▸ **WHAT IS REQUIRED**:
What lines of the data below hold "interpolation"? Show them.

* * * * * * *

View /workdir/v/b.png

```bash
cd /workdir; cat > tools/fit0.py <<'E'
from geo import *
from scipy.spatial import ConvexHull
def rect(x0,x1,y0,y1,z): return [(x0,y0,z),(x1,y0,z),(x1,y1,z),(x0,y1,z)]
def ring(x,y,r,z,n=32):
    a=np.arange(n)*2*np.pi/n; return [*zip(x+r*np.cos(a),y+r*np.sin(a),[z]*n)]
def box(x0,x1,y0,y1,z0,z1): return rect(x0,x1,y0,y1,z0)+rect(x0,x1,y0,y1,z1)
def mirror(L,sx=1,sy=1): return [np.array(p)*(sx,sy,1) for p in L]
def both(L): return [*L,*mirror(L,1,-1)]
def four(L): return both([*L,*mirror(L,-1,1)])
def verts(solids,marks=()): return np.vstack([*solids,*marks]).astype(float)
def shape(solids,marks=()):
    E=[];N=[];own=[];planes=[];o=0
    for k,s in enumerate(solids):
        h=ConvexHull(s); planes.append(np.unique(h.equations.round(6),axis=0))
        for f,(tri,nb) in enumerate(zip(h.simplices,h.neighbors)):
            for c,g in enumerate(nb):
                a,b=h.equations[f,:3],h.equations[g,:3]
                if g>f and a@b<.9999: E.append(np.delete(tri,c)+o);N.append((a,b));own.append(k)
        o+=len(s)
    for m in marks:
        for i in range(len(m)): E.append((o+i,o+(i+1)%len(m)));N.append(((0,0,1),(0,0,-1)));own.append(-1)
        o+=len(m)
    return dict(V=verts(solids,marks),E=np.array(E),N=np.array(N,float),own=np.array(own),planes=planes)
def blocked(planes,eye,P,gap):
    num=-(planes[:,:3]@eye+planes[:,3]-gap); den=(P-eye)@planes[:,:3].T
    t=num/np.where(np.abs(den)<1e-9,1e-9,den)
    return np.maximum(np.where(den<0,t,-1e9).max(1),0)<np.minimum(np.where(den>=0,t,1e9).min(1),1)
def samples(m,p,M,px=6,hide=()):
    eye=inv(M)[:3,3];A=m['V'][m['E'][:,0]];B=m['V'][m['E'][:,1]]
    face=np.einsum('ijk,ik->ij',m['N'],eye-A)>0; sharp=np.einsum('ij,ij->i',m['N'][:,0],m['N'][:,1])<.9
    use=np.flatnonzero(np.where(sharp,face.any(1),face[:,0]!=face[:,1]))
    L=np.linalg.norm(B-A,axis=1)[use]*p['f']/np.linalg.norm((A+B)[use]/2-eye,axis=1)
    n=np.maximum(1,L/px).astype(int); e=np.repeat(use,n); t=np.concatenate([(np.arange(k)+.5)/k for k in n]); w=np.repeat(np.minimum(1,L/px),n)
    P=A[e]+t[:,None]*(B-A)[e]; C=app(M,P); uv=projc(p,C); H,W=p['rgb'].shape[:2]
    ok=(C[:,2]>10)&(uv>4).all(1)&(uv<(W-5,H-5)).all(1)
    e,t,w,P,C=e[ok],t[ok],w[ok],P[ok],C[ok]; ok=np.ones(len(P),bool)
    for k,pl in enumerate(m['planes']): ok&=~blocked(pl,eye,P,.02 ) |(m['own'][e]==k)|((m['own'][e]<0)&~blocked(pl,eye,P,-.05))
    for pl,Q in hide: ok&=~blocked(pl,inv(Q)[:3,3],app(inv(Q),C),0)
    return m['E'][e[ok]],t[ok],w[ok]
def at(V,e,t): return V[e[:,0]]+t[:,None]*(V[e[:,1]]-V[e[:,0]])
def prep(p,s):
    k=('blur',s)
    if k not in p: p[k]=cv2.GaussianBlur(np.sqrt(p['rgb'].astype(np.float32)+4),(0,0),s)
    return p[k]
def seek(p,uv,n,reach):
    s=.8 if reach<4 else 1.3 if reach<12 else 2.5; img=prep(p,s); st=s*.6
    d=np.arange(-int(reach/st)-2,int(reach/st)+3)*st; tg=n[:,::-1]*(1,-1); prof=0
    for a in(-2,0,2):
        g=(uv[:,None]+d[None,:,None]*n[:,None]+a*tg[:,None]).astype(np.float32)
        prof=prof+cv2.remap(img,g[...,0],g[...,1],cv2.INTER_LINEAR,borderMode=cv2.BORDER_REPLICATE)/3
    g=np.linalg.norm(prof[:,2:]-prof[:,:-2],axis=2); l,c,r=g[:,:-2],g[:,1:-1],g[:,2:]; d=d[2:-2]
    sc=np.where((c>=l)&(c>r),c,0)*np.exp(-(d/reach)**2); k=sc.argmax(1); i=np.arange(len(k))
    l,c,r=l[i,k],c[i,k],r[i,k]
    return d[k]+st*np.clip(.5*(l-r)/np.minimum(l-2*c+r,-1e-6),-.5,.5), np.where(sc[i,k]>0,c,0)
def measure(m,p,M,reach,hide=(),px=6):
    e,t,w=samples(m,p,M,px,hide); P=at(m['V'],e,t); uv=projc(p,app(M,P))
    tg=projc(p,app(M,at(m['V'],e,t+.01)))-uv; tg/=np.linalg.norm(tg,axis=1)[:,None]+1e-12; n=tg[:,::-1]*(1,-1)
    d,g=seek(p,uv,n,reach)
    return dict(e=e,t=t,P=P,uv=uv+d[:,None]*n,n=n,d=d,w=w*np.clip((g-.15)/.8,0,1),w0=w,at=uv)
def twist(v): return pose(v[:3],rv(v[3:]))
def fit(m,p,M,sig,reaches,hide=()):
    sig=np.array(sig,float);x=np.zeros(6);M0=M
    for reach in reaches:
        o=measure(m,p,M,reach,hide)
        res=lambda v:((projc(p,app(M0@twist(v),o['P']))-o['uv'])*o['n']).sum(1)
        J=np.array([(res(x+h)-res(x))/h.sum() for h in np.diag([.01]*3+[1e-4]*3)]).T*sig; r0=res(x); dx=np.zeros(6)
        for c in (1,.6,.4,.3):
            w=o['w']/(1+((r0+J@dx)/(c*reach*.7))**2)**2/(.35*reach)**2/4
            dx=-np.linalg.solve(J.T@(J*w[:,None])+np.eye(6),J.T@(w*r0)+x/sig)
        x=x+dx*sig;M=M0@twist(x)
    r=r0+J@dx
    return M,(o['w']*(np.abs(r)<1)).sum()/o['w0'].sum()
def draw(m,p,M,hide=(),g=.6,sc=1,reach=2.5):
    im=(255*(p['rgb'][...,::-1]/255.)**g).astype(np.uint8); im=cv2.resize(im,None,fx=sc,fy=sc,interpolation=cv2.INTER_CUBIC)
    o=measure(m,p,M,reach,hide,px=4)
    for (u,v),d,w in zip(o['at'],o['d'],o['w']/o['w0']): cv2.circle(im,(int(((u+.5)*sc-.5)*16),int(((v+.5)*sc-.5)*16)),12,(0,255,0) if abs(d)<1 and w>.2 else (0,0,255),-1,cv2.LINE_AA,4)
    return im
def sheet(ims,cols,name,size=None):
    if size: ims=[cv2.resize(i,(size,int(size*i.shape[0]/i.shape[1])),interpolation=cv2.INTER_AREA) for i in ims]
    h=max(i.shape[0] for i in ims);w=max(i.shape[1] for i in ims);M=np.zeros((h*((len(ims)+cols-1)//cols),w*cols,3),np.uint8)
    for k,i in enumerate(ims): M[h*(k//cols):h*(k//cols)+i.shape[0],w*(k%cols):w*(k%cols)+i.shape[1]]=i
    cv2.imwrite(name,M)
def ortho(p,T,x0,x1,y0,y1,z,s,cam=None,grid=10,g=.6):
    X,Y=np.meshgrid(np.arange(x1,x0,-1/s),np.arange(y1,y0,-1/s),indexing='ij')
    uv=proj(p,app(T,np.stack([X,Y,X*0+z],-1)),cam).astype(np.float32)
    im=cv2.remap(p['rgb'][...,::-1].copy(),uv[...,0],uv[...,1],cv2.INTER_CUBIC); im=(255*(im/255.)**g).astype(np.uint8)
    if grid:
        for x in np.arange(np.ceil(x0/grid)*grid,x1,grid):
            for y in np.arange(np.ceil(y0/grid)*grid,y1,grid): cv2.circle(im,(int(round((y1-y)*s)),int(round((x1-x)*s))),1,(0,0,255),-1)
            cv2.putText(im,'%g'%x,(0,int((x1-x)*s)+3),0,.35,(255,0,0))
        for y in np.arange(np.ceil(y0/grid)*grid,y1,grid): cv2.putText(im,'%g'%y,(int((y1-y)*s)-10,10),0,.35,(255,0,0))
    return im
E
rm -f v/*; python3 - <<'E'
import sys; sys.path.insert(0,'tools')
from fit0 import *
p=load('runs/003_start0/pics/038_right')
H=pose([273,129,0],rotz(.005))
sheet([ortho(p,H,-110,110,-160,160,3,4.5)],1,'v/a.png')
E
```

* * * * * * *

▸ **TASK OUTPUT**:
    im=(255*(p['rgb'][...,::-1]/255.)**g).astype(np.uint8); im=cv2.resize(im,None,fx=sc,fy=sc,interpolation=cv2.INTER_CUBIC)
    if size: ims=[cv2.resize(i,(size,int(size*i.shape[0]/i.shape[1])),interpolation=cv2.INTER_AREA) for i in ims]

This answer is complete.